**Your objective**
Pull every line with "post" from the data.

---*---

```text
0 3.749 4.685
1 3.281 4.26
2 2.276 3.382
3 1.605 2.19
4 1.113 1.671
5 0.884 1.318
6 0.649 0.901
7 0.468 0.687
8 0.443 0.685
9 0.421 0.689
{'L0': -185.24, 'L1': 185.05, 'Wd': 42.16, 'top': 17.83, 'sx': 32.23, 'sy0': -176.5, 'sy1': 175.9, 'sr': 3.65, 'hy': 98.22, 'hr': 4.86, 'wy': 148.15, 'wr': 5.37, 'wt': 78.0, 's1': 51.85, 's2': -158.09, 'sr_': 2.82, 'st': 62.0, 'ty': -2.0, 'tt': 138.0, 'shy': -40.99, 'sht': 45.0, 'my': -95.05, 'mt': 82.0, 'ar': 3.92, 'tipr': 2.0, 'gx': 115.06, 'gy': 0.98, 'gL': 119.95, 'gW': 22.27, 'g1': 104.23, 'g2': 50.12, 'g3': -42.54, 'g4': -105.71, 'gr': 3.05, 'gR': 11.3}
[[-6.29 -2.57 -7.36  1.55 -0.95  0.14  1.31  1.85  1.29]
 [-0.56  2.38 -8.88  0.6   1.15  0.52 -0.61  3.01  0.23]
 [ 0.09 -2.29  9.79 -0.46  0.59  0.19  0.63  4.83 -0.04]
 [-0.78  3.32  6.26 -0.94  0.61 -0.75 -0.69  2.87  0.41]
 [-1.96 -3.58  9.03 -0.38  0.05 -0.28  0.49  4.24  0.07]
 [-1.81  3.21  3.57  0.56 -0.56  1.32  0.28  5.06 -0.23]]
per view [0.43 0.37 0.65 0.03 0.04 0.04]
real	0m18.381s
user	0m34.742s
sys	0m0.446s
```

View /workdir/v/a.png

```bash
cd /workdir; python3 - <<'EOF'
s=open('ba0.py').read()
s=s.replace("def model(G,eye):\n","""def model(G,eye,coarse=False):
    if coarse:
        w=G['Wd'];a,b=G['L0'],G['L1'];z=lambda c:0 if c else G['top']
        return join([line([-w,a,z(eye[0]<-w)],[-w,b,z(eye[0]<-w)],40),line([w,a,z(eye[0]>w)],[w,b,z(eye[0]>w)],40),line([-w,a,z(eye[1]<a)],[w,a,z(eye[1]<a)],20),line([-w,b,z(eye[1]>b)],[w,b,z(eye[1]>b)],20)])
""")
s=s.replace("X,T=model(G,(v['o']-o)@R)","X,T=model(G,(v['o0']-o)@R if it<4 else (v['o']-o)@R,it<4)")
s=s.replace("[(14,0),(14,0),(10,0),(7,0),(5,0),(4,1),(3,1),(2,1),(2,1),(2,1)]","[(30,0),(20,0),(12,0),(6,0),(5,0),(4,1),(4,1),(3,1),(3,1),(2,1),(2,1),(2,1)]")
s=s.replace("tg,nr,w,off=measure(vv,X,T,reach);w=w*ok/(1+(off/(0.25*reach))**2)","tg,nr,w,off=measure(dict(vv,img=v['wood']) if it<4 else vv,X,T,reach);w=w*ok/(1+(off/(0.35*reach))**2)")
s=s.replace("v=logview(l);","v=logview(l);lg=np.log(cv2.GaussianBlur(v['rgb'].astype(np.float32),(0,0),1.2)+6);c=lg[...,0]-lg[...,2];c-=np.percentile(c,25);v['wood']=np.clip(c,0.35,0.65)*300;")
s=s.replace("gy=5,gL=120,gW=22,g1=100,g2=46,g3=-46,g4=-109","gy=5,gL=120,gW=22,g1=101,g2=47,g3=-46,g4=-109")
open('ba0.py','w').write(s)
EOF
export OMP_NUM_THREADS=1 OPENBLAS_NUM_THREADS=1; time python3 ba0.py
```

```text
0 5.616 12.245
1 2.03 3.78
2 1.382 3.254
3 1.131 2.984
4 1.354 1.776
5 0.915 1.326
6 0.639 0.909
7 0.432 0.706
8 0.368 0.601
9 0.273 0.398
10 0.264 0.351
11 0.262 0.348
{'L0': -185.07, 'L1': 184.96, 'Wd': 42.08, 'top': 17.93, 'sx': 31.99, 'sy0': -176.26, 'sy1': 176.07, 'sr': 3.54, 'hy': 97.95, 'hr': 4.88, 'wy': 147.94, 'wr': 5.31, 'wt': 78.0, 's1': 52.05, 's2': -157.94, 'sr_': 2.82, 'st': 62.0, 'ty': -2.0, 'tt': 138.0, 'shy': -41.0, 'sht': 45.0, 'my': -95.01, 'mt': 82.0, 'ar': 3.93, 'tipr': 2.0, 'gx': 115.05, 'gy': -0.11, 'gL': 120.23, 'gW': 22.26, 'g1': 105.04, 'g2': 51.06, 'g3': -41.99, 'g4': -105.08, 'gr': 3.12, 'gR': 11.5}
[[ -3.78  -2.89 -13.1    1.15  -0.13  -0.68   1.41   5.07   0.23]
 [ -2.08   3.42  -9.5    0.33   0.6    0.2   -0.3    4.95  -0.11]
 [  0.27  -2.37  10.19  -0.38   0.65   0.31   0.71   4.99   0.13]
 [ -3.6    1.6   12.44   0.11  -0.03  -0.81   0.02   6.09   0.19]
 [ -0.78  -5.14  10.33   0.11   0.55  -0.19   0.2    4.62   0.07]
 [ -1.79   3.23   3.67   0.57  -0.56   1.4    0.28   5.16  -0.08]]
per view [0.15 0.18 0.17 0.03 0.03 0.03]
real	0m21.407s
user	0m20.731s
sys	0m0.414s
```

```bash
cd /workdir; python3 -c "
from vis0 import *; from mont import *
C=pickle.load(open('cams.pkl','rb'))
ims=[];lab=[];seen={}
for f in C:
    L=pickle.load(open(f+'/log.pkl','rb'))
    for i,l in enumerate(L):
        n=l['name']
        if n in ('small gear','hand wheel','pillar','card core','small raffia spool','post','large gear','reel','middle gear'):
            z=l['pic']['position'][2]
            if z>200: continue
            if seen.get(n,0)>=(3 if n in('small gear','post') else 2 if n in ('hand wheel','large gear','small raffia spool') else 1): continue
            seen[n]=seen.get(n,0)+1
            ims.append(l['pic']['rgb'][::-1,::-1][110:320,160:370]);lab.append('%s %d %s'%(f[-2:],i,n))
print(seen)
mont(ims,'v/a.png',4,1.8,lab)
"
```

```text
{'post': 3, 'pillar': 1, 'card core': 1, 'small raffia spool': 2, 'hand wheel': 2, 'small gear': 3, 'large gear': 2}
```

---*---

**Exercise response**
        if n in ('small gear','hand wheel','pillar','card core','small raffia spool','post','large gear','reel','middle gear'):
            if seen.get(n,0)>=(3 if n in('small gear','post') else 2 if n in ('hand wheel','large gear','small raffia spool') else 1): continue
{'post': 3, 'pillar': 1, 'card core': 1, 'small raffia spool': 2, 'hand wheel': 2, 'small gear': 3, 'large gear': 2}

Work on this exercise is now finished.